ABSTRACT

To date, the Magnetospheric Multiscale mission has observed magnetic reconnection at the dayside magnetopause from September 2015 to March 2016 with four spacecraft and plasma time resolution up to 100x faster than previous missions, and thus sufficient to capture electron scale phenomena. The data includes charged particles, electric and magnetic fields during encounters with electron dissipation regions when the spacecraft were maintained in a tetrahedral configuration ranging from 10-160 km on a side. The full three-dimensional electron distribution functions, observed every 30 ms, revealed crescent-shaped features that are predicted to result from mixing of magnetosheath and magnetospheric particles and acceleration of electrons by electric-field components directed normal to the magnetopause. The observed currents and electric fields reveal the dissipation of magnetic energy. The reconnection X-line is marked by near magnetic null regions that occur on the magnetosheath side of the dissipation region. Electric field components parallel to the local magnetic field are also observed in this region. Localized reconnection dissipation is also observed along the separatrices between isolated (inflow) and connected (exhaust) magnetic fields. MMS opens up the physics of reconnection to direct observations that reveal expected features but also challenge us with a wealth of complex detail holding clues as to its dynamic response and the causes of explosive behavior.

About the Speaker:

Thomas E. Moore earned the B.S. in Physics in 1970, and the M.A.T. in 1971, from the University of New Hampshire. He received the Ph.D. in Astrogeophysics from the University of Colorado, Boulder in 1978. Back at UNH, he worked on the dynamics of the plasma environment at geosynchronous orbit, and the first multi-point observations to reveal moving space weather fronts. He also was active in the observation of plasma and energetic particles above auroral displays from sounding rocket platforms.
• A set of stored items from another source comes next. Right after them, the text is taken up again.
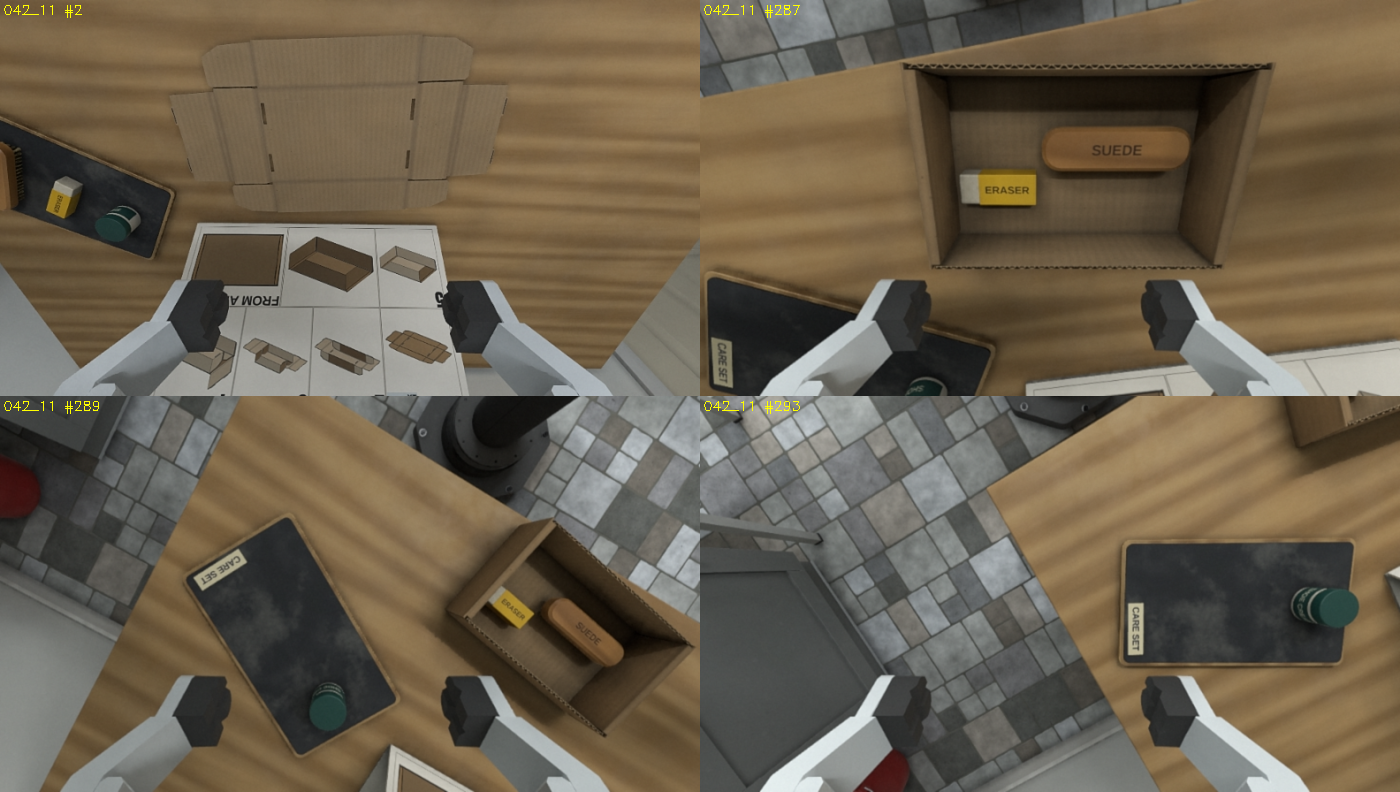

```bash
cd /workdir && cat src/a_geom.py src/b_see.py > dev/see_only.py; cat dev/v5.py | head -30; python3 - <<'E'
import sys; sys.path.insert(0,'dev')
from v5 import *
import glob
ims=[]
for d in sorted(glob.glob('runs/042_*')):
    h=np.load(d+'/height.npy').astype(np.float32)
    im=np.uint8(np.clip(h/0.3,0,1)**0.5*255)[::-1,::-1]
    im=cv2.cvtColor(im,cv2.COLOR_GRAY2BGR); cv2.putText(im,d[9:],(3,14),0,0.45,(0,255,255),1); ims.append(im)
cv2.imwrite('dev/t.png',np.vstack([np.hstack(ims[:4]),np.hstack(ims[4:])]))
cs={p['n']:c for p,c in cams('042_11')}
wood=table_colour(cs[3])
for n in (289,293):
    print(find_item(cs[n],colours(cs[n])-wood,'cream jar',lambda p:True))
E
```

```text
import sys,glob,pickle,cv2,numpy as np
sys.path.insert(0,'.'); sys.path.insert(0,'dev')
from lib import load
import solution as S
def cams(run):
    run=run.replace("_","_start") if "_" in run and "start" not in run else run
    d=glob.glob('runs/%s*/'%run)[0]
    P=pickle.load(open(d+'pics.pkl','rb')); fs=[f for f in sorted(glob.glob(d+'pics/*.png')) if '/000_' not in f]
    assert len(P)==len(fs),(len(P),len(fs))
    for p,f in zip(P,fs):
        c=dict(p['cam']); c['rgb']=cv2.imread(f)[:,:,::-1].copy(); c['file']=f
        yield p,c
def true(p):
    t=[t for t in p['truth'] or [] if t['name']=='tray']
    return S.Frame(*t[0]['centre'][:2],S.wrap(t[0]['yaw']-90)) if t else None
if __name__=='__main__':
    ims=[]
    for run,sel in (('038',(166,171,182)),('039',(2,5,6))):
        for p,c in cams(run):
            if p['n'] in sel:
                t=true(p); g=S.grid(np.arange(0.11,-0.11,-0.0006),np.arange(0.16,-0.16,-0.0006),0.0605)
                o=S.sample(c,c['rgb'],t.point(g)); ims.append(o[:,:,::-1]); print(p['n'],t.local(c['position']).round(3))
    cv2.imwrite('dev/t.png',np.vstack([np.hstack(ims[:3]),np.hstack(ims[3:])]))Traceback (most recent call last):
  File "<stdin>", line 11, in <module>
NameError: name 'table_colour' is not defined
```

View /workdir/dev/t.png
Dr. Moore joined NASA at Marshall Space Flight Center in 1983 as a member of the science team for the Retarding Ion Mass Spectrometer on the Dynamics Explorer-1 Satellite. He supplied plasma spectrometers for the TOpside Probe of the Auroral Zone (TOPAZ) series of sounding rocket payloads, the ARCS series of active experiment payloads, and the SCIFER and CAPER rocket payloads. At MSFC, he became the principal investigator for the Thermal Ion Dynamics Experiment and Plasma Source Instrument for the ISTP POLAR spacecraft. Dr. Moore joined the Goddard Space Flight Center in 1997, as mission scientist for the IMAGE mission, lead co-investigator for the Low Energy Neutral Atom imager on IMAGE, and to pursue broader interests in heliospheric and planetary plasma heating and outflow. He is a Fellow of the American Geophysical Union, having served as awards committee member, section secretary, and program committee member, and associate editor for the Space Physics and Aeronomy section. He served as a member of the Solar Probe science definition team, The Sun Earth Connections Advisory Subcommittee, as a co-chair of the first NASA “Heliophysics” Roadmap Committee, as study scientist for the Magnetotail Constellation Mission, and as Co-convener for the 2015 Conference on Measurement Techniques in Solar and Space Physics. He is a co-investigator on the Interstellar Boundary Explorer mission, and the Magnetospheric Multiscale mission, as Project Scientist.